If we have one parameter (theta), we can graph the dependent variable cost along the y-axis and theta along the x-axis. If there are two parameters, we could use a 3-D plot in which cost is on one axis, while the two parameters (thetas) are on the other two.

cost along z-axis and parameters(thetas) along x-axis and y-axis

You can also visualize it by using contours, an example of a three-dimensional plot in two dimensions showing parameters on both axes and the response. Responses increase in value away from the center and have the same value along with the rings. The response is directly proportional to the distance between a point and its center (over a direction).

Gradient descent using Contour Plot

Alpha — The Learning Rate

We know which direction we want to take, now we need to decide the size of the step we should take.

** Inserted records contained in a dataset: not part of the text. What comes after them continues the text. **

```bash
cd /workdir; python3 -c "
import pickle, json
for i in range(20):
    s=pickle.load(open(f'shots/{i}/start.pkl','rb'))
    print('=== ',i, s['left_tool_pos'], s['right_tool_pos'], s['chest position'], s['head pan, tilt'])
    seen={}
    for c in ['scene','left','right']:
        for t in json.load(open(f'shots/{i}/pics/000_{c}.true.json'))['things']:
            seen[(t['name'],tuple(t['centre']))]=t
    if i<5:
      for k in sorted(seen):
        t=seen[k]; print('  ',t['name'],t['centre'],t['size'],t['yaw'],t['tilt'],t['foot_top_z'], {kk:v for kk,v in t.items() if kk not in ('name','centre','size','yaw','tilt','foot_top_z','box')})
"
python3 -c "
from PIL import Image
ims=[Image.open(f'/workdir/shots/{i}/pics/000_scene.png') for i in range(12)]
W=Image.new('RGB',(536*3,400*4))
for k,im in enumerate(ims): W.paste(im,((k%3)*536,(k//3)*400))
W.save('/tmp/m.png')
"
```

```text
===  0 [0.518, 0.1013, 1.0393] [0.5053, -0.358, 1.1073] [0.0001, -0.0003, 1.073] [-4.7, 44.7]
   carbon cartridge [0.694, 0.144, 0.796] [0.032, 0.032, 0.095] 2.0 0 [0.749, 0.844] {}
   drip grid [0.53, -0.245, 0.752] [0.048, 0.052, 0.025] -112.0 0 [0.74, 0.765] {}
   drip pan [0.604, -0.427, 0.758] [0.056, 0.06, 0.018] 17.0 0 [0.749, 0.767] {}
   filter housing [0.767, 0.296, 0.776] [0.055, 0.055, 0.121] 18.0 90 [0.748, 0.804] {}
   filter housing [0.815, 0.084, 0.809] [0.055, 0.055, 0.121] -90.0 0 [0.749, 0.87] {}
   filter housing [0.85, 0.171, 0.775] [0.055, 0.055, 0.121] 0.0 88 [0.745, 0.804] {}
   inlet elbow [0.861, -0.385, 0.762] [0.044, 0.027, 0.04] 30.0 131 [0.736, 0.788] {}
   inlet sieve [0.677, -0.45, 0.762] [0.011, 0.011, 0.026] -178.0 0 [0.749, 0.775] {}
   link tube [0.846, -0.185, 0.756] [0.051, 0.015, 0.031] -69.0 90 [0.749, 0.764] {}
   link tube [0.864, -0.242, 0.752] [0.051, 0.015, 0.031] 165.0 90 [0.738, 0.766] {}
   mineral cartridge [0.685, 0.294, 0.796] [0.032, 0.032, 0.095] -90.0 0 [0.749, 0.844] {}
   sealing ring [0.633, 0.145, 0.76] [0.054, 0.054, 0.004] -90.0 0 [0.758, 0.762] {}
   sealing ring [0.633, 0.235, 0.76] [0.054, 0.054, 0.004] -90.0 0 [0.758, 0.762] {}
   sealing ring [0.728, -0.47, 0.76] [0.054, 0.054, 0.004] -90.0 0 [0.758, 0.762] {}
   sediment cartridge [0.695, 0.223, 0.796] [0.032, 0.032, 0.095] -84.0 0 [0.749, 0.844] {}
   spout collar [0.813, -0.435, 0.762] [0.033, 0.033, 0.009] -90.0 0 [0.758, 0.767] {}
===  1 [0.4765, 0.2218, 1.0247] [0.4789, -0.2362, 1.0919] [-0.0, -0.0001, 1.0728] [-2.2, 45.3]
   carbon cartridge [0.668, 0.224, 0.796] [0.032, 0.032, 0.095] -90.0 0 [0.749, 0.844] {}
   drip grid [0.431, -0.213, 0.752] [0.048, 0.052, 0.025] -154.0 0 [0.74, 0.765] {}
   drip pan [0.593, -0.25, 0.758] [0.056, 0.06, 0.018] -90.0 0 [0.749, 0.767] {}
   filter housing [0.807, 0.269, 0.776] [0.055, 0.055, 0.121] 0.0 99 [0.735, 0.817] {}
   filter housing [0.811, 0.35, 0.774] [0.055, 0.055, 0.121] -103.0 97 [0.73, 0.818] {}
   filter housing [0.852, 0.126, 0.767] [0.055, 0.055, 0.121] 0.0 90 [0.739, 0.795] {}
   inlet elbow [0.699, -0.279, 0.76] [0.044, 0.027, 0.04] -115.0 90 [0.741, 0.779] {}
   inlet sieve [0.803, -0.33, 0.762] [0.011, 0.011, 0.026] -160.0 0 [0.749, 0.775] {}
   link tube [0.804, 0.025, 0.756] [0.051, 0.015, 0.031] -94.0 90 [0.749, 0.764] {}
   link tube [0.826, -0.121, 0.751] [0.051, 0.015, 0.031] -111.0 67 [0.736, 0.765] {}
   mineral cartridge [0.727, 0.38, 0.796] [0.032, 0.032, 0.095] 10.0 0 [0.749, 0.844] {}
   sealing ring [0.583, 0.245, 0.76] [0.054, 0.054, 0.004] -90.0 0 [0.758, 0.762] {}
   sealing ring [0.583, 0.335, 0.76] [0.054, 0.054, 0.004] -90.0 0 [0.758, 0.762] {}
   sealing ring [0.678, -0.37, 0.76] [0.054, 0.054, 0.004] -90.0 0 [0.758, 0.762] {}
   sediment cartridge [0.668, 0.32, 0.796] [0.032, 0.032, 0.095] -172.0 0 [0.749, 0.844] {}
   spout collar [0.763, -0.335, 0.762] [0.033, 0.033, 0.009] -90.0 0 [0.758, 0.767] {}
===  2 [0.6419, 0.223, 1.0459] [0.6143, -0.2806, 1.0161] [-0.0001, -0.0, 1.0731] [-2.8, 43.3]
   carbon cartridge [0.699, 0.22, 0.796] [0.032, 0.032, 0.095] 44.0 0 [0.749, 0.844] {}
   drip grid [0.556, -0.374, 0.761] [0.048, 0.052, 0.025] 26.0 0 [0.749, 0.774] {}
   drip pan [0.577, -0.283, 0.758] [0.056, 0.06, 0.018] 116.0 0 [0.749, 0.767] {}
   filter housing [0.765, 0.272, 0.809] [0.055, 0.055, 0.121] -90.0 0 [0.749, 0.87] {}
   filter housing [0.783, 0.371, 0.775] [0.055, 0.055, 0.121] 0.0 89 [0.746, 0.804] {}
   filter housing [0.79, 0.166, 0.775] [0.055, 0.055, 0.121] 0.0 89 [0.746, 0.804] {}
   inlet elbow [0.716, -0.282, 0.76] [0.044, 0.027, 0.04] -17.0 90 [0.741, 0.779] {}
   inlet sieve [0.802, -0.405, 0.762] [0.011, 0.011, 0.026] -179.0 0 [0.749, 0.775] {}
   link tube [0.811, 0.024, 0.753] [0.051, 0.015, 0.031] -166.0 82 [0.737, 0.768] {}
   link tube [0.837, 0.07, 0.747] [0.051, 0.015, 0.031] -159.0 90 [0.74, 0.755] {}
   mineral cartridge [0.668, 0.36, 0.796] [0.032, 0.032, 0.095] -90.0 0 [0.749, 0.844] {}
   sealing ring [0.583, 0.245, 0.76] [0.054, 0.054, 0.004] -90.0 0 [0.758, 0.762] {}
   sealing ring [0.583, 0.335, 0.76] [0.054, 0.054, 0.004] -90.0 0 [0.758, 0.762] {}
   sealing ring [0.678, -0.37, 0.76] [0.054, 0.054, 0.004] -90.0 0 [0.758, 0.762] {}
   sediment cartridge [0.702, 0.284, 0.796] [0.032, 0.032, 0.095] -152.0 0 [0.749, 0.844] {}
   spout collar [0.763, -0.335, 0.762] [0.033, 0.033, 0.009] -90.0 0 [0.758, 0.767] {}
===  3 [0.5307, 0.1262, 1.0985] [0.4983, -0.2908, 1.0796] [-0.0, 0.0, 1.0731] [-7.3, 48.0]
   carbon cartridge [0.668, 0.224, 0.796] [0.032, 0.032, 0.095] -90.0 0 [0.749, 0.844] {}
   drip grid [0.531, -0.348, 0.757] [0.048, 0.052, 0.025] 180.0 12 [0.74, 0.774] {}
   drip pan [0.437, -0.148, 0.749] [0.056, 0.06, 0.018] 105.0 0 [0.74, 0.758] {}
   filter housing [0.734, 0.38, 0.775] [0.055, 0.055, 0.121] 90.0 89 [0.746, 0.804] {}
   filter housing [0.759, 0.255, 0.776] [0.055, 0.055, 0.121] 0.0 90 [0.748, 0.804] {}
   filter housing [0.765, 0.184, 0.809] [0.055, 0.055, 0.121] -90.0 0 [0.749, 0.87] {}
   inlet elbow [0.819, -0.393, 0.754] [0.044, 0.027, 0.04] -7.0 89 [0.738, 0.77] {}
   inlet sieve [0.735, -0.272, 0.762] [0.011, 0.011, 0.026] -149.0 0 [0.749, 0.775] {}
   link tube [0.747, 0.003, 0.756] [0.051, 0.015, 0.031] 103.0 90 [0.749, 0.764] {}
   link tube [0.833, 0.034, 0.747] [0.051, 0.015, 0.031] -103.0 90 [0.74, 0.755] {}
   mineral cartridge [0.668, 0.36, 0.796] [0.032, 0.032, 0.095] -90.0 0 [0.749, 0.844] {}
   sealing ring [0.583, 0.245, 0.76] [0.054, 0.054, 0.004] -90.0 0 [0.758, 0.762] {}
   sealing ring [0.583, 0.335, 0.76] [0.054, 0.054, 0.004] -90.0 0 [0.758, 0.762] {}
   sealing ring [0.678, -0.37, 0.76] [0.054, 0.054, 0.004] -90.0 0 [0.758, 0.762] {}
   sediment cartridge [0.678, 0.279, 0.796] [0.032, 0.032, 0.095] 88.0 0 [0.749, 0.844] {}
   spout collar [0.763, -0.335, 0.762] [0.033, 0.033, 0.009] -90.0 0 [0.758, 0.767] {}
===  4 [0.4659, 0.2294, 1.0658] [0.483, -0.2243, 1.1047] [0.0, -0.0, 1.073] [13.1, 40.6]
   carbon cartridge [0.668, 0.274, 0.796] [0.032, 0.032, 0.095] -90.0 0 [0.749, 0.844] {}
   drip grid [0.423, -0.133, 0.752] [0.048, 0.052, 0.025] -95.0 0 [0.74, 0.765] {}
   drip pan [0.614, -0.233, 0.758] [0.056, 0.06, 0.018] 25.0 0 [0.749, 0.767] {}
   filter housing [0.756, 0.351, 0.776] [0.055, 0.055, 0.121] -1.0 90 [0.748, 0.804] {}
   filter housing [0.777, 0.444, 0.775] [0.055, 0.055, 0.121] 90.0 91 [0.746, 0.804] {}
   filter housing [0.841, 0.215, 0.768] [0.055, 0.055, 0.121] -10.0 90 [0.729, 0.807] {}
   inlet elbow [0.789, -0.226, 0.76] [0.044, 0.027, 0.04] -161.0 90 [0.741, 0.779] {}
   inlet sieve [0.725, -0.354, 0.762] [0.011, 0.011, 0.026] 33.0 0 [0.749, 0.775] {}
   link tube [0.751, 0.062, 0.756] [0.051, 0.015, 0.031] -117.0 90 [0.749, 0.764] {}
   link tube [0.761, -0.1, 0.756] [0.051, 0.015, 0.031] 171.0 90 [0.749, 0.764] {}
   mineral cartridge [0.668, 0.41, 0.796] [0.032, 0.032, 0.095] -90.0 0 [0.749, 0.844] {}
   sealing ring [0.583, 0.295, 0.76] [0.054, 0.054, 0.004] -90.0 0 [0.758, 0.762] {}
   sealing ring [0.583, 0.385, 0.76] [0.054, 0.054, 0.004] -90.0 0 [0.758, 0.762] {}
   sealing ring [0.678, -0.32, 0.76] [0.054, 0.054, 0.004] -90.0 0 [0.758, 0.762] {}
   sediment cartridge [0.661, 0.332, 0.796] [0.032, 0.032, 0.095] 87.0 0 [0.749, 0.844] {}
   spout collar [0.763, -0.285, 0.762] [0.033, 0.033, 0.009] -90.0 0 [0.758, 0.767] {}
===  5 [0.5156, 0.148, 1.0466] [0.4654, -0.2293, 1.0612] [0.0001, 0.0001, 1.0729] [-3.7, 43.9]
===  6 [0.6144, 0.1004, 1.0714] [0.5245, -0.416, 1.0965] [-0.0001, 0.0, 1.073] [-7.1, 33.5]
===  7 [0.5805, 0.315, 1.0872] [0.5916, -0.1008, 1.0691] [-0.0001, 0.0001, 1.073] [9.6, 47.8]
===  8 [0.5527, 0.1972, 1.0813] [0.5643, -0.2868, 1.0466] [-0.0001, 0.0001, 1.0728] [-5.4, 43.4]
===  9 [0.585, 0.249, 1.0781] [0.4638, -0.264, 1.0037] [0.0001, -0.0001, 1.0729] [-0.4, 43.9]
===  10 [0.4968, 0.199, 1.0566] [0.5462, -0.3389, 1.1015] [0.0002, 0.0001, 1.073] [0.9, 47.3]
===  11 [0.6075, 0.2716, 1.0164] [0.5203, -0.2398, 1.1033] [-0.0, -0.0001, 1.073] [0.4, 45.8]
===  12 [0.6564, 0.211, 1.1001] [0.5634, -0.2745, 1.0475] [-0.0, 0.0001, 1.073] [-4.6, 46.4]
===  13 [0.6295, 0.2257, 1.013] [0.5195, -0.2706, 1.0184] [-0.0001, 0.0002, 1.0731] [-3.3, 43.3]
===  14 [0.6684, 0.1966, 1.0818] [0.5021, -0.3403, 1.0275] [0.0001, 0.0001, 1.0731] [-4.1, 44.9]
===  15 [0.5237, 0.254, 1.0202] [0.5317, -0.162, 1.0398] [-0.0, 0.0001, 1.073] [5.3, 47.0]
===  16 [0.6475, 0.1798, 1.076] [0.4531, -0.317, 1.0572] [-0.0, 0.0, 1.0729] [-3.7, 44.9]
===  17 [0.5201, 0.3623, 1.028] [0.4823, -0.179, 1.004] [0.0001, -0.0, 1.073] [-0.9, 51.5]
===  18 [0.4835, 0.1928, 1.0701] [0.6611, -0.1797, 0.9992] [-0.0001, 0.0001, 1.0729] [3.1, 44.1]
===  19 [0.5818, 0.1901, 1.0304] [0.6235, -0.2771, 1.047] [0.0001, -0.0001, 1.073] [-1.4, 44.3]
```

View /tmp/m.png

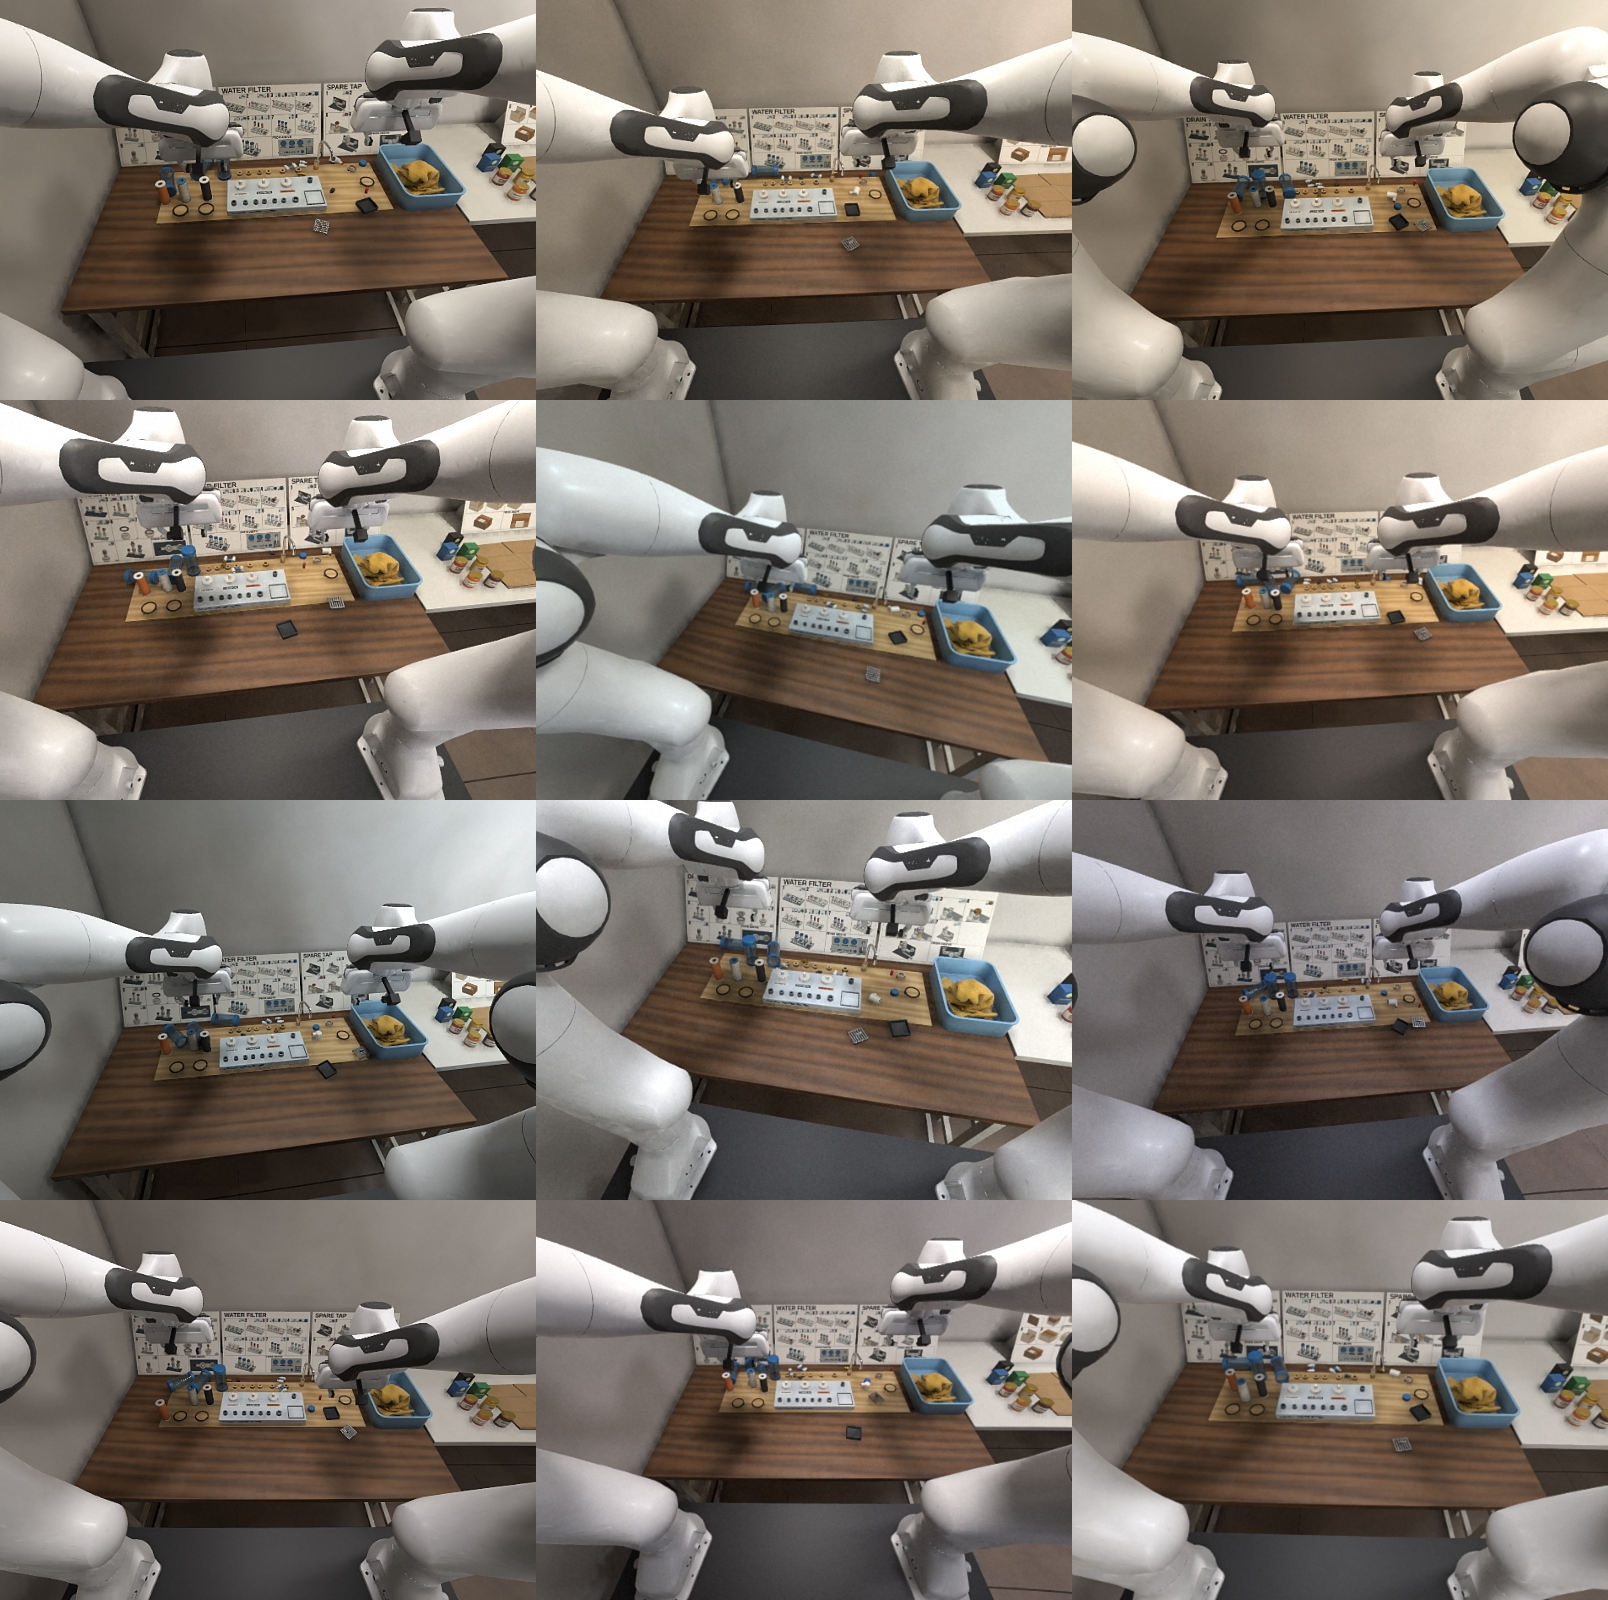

Note: A careful selection is required to reach local minima.

• We might overshoot the minima and bounce without reaching it if the learning rate is too high.
• A small learning rate could cause training to be too lengthy.

In the above graphs:

1. a) Learning rate is optimal, and the minimum is reached.
2. b) Learning rate is too low, it takes more time until it converges to the minimum.
3. c) Learning rate overshoots the optimal value, but then converges (1/C < η <2/C).
4. d) Learning rate is very high, it overshoots and diverges, moves away from the minima, and performance declines as a result.

Note: As you move towards the local minima, the gradient decreases and so does the step size. Therefore, the learning rate (alpha) can remain constant over the optimisation process and does not need to be varied iteratively.

Local Minima

Cost functions may contain many minimum points. Depending on the initial point (i.e. initial parameters (theta)) and the learning rate, the gradient may settle on any of the minima. Therefore, the optimisation may converge to different points depending on the learning rate and starting point.

Cost function convergence with varying starting points

Gradient Descent Implemented in Python

def train (X, y, W, B, alpha, max_iters):
‘’’
Performs GD on all training examples,
X: Training data set,
y: Labels for training data,
W: Weights vector,
B: Bias variable,
alpha: The learning rate,
max_iters : Maximum GD iterations.’’’
dW = 0     # Weights gradient accumulator
dB = 0     # Bias gradient accumulator
m = X.shape [0]   # No. of training examples
for i in range (max_iters):
dW = 0     # Resetting the accumulators
dB = 0
      for j in range (m):
             # 1. Iterate over all examples,
             # 2. Compute gradients of the weights and biases in            w_grad and b_grad,
             # 3. Update dw by adding w_grad and dB by adding b_grad
      W = W-alpha * (dW / m)  # Update the weights
      B = B-alpha * (dB / m)   # Update the bias
return W,B    # Return the updated weights and bias

In the next article, we will discuss the Python implementation of Gradient Descent and its variants in detail.

End Notes

Once we’ve tuned the learning parameter (alpha) and found the optimal learning rate, we will iterate until we reach the local minima.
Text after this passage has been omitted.